The Fantasyland series by Kristen Ashley. Yes, this was a five book series, yes I read them all (reviews can be found on GR if you’re curious enough to hunt for them), yes it was quite the adventure. I liked some, hated others, even sorta hated the ones I did like. But it was a series I thought had the best chance of winning me over considering I was already dubious about the author’s others works (later, Micky and I tried to read the Honey series.. elle oh elle to that disaster) and ultimately I’m just unfriending the author as a whole. But at least I saw this series through to the end!

Swear On This Life by Renée Carlino is memorable to me because Micky and I were reading this at the same time back in 2016 and ended up on opposite ends of the spectrum. She with a five star, me with a one star. This had flashbacks, reunion with childhood friends, a story-within-a-story.. all things that should’ve worked, and none that did.
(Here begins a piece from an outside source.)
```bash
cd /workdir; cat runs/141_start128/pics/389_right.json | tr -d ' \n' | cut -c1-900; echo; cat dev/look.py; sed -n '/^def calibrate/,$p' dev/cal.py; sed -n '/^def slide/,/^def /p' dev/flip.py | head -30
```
The Duke’s Perfect Wife by Jennifer Ashley is book four in the Mackenzies and McBrides series, a historical romance series I thought would be a new favourite and was excited to binge (I think there are currently eleven books, as well as novellas? not sure if it’s even complete yet..), but which pretty tanked any momentum to continue on back in 2017. I ranted quite a bit in my one star review on GR. Granted, my enjoyment was steadily decreasing after book one so maybe it was just inevitable.

The Lost Girls of Paris by Pam Jenoff was yet another disappointment considering it should’ve once again been something right up my alley. Historical, women-centric, some action, some romance.. but no. Poorly drawn characters, ridiculous circumstances and events, forced love stories.. and more. You can check out my thoughts here.

Last but not least (for this round, at any rate!) is The Binding by Bridget Collins. Another that appealed to me on almost every level, the concept of magic, the vibe, the cover!, but yet failed, because the elements that were featured in the marketing of this book just didn’t seem to live up to the reality. This one didn’t net itself a one star but it wasn’t far off. This read also pre-dates the blog, like most of this list, but I have a review on GR here.


What have been some memorable book unfriendings for you? Or maybe some recent ones? We’d love to know!